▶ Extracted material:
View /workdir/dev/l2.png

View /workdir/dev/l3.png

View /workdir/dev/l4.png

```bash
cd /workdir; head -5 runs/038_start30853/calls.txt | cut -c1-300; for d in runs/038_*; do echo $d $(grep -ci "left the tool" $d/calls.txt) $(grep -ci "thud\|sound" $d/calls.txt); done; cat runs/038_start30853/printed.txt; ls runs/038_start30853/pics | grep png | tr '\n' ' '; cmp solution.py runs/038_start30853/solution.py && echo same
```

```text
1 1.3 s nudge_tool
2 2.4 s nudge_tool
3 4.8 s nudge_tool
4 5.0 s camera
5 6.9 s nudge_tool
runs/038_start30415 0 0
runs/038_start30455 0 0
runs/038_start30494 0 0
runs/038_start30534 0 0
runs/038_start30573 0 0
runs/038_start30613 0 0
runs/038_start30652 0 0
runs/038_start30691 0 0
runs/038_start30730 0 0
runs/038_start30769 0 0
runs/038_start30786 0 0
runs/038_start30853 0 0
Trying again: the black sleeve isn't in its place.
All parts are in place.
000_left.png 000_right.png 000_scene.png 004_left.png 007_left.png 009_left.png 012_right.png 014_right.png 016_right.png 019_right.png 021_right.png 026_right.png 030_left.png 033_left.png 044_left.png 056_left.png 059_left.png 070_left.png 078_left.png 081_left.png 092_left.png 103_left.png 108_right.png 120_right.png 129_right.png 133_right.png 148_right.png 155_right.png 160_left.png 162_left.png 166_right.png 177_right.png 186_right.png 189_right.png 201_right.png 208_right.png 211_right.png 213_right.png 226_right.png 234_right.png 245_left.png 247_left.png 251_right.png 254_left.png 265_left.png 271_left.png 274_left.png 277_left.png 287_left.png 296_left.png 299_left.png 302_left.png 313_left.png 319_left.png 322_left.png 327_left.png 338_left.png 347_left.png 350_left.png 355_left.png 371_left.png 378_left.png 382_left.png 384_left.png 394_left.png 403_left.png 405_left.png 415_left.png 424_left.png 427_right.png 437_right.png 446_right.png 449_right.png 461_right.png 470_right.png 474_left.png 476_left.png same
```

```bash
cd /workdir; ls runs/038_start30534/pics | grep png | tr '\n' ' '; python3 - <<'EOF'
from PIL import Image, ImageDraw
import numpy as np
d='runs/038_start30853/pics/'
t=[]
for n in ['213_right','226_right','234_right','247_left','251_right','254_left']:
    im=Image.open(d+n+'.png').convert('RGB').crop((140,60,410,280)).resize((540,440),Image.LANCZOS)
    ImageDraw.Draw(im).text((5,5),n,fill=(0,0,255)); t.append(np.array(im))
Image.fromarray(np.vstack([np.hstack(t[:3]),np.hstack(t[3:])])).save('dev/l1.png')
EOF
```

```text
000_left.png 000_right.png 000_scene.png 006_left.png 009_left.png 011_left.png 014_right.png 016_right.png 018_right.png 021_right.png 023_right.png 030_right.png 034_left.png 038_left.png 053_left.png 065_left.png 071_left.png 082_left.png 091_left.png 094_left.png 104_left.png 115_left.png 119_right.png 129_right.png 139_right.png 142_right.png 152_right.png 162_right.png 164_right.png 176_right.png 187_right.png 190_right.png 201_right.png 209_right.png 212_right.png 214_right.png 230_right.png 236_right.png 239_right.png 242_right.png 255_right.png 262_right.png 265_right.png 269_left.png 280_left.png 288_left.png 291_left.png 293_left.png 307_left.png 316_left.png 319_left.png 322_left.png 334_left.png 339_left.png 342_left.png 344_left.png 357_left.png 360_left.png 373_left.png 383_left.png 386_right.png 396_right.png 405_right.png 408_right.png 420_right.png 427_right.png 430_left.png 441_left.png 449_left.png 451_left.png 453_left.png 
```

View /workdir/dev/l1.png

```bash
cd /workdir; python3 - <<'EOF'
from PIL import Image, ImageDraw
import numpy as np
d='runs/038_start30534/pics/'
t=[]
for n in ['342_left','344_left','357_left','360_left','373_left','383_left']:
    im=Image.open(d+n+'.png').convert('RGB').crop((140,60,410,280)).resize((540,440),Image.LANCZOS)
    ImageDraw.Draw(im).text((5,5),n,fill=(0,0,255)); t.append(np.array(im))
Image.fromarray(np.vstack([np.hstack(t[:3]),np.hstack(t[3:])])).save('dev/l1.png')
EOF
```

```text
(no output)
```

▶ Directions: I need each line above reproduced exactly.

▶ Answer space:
View /workdir/dev/l2.png

View /workdir/dev/l3.png

View /workdir/dev/l4.png

```bash
cd /workdir; head -5 runs/038_start30853/calls.txt | cut -c1-300; for d in runs/038_*; do echo $d $(grep -ci "left the tool" $d/calls.txt) $(grep -ci "thud\|sound" $d/calls.txt); done; cat runs/038_start30853/printed.txt; ls runs/038_start30853/pics | grep png | tr '\n' ' '; cmp solution.py runs/038_start30853/solution.py && echo same
```

```text
1 1.3 s nudge_tool
2 2.4 s nudge_tool
3 4.8 s nudge_tool
4 5.0 s camera
5 6.9 s nudge_tool
runs/038_start30415 0 0
runs/038_start30455 0 0
runs/038_start30494 0 0
runs/038_start30534 0 0
runs/038_start30573 0 0
runs/038_start30613 0 0
runs/038_start30652 0 0
runs/038_start30691 0 0
runs/038_start30730 0 0
runs/038_start30769 0 0
runs/038_start30786 0 0
runs/038_start30853 0 0
Trying again: the black sleeve isn't in its place.
All parts are in place.
000_left.png 000_right.png 000_scene.png 004_left.png 007_left.png 009_left.png 012_right.png 014_right.png 016_right.png 019_right.png 021_right.png 026_right.png 030_left.png 033_left.png 044_left.png 056_left.png 059_left.png 070_left.png 078_left.png 081_left.png 092_left.png 103_left.png 108_right.png 120_right.png 129_right.png 133_right.png 148_right.png 155_right.png 160_left.png 162_left.png 166_right.png 177_right.png 186_right.png 189_right.png 201_right.png 208_right.png 211_right.png 213_right.png 226_right.png 234_right.png 245_left.png 247_left.png 251_right.png 254_left.png 265_left.png 271_left.png 274_left.png 277_left.png 287_left.png 296_left.png 299_left.png 302_left.png 313_left.png 319_left.png 322_left.png 327_left.png 338_left.png 347_left.png 350_left.png 355_left.png 371_left.png 378_left.png 382_left.png 384_left.png 394_left.png 403_left.png 405_left.png 415_left.png 424_left.png 427_right.png 437_right.png 446_right.png 449_right.png 461_right.png 470_right.png 474_left.png 476_left.png same
```

```bash
cd /workdir; ls runs/038_start30534/pics | grep png | tr '\n' ' '; python3 - <<'EOF'
from PIL import Image, ImageDraw
import numpy as np
d='runs/038_start30853/pics/'
t=[]
for n in ['213_right','226_right','234_right','247_left','251_right','254_left']:
    im=Image.open(d+n+'.png').convert('RGB').crop((140,60,410,280)).resize((540,440),Image.LANCZOS)
    ImageDraw.Draw(im).text((5,5),n,fill=(0,0,255)); t.append(np.array(im))
Image.fromarray(np.vstack([np.hstack(t[:3]),np.hstack(t[3:])])).save('dev/l1.png')
EOF
```

```text
000_left.png 000_right.png 000_scene.png 006_left.png 009_left.png 011_left.png 014_right.png 016_right.png 018_right.png 021_right.png 023_right.png 030_right.png 034_left.png 038_left.png 053_left.png 065_left.png 071_left.png 082_left.png 091_left.png 094_left.png 104_left.png 115_left.png 119_right.png 129_right.png 139_right.png 142_right.png 152_right.png 162_right.png 164_right.png 176_right.png 187_right.png 190_right.png 201_right.png 209_right.png 212_right.png 214_right.png 230_right.png 236_right.png 239_right.png 242_right.png 255_right.png 262_right.png 265_right.png 269_left.png 280_left.png 288_left.png 291_left.png 293_left.png 307_left.png 316_left.png 319_left.png 322_left.png 334_left.png 339_left.png 342_left.png 344_left.png 357_left.png 360_left.png 373_left.png 383_left.png 386_right.png 396_right.png 405_right.png 408_right.png 420_right.png 427_right.png 430_left.png 441_left.png 449_left.png 451_left.png 453_left.png 
```

View /workdir/dev/l1.png

```bash
cd /workdir; python3 - <<'EOF'
from PIL import Image, ImageDraw
import numpy as np
d='runs/038_start30534/pics/'
t=[]
for n in ['342_left','344_left','357_left','360_left','373_left','383_left']:
    im=Image.open(d+n+'.png').convert('RGB').crop((140,60,410,280)).resize((540,440),Image.LANCZOS)
    ImageDraw.Draw(im).text((5,5),n,fill=(0,0,255)); t.append(np.array(im))
Image.fromarray(np.vstack([np.hstack(t[:3]),np.hstack(t[3:])])).save('dev/l1.png')
EOF
```

```text
(no output)
```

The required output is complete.